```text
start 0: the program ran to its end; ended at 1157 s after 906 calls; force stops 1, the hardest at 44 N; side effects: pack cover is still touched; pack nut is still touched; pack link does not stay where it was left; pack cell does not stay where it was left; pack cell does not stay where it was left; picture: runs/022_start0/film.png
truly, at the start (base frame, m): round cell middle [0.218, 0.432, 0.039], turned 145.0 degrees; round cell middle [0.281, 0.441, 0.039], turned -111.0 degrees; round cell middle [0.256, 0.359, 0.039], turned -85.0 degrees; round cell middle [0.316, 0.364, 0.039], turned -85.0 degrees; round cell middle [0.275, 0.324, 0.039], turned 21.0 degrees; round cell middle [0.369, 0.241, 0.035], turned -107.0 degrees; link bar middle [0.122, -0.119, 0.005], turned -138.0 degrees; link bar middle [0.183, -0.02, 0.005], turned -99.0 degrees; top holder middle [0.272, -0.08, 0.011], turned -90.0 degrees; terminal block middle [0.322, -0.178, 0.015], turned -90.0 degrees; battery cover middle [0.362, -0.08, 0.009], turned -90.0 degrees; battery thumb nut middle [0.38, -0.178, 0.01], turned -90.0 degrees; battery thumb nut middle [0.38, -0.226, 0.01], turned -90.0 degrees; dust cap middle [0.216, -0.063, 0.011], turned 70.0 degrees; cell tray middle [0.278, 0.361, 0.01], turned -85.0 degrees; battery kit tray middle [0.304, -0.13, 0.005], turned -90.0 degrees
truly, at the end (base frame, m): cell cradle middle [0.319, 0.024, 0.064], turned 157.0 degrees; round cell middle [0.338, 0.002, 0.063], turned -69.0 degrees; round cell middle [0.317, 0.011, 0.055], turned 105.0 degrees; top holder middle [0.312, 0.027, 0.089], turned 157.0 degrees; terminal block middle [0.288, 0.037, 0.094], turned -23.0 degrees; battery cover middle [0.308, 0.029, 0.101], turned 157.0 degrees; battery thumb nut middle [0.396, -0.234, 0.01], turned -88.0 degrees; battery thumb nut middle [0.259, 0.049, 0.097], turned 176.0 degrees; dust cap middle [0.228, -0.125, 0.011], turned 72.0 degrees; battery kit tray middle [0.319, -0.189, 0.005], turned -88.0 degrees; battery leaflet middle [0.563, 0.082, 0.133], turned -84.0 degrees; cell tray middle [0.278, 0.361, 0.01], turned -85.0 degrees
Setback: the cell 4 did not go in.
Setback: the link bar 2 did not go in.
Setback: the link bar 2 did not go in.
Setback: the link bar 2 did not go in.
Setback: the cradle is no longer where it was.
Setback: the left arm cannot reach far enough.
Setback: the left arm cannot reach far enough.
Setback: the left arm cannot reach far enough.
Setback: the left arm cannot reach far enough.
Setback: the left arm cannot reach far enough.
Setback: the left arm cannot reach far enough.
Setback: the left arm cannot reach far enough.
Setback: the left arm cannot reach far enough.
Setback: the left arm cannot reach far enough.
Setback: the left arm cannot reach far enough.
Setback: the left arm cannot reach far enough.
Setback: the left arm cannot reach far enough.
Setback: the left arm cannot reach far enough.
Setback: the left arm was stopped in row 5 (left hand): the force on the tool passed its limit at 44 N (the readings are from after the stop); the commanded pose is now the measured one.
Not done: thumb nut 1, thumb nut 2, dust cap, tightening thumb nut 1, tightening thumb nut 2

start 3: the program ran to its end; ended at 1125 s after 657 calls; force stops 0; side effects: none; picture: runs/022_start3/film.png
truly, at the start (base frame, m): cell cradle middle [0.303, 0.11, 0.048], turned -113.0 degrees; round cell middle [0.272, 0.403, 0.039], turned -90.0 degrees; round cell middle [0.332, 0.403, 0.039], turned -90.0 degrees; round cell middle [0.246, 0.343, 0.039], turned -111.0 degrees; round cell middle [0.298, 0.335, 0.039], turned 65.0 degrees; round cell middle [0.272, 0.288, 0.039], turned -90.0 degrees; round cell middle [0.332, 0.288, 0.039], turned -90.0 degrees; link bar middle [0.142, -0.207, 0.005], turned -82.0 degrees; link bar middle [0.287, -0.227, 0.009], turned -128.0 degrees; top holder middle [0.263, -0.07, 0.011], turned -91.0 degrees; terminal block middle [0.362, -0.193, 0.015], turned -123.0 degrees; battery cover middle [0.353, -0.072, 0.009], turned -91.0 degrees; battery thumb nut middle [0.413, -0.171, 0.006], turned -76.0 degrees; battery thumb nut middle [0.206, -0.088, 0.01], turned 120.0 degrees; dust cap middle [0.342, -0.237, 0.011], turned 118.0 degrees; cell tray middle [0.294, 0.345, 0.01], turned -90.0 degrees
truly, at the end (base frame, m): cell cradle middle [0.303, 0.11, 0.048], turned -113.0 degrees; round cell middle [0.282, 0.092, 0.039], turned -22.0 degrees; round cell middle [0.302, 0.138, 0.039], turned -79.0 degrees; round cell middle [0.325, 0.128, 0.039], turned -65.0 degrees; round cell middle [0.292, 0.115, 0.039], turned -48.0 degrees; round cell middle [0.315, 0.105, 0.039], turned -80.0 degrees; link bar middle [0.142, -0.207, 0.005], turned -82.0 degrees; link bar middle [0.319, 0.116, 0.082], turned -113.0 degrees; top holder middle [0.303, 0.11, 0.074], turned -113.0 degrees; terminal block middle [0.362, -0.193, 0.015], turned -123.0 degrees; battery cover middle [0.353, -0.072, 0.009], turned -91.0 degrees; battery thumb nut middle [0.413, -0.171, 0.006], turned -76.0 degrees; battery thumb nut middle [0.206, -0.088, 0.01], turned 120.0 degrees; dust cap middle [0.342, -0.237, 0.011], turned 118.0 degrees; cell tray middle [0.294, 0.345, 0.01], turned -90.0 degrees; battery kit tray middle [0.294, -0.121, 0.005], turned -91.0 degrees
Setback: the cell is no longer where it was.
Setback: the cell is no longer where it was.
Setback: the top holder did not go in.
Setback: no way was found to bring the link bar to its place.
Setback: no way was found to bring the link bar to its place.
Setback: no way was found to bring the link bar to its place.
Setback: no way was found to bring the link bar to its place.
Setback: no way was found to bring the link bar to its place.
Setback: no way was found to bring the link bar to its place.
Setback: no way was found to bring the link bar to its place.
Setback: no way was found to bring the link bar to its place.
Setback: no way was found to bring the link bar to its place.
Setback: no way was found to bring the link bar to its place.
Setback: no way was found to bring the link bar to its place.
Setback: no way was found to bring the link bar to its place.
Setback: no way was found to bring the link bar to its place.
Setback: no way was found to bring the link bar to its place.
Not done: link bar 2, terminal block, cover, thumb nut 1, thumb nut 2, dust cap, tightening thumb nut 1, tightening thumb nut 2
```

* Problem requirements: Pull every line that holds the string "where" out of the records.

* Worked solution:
start 0: the program ran to its end; ended at 1157 s after 906 calls; force stops 1, the hardest at 44 N; side effects: pack cover is still touched; pack nut is still touched; pack link does not stay where it was left; pack cell does not stay where it was left; pack cell does not stay where it was left; picture: runs/022_start0/film.png
Setback: the cradle is no longer where it was.
Setback: the cell is no longer where it was.
Setback: the cell is no longer where it was.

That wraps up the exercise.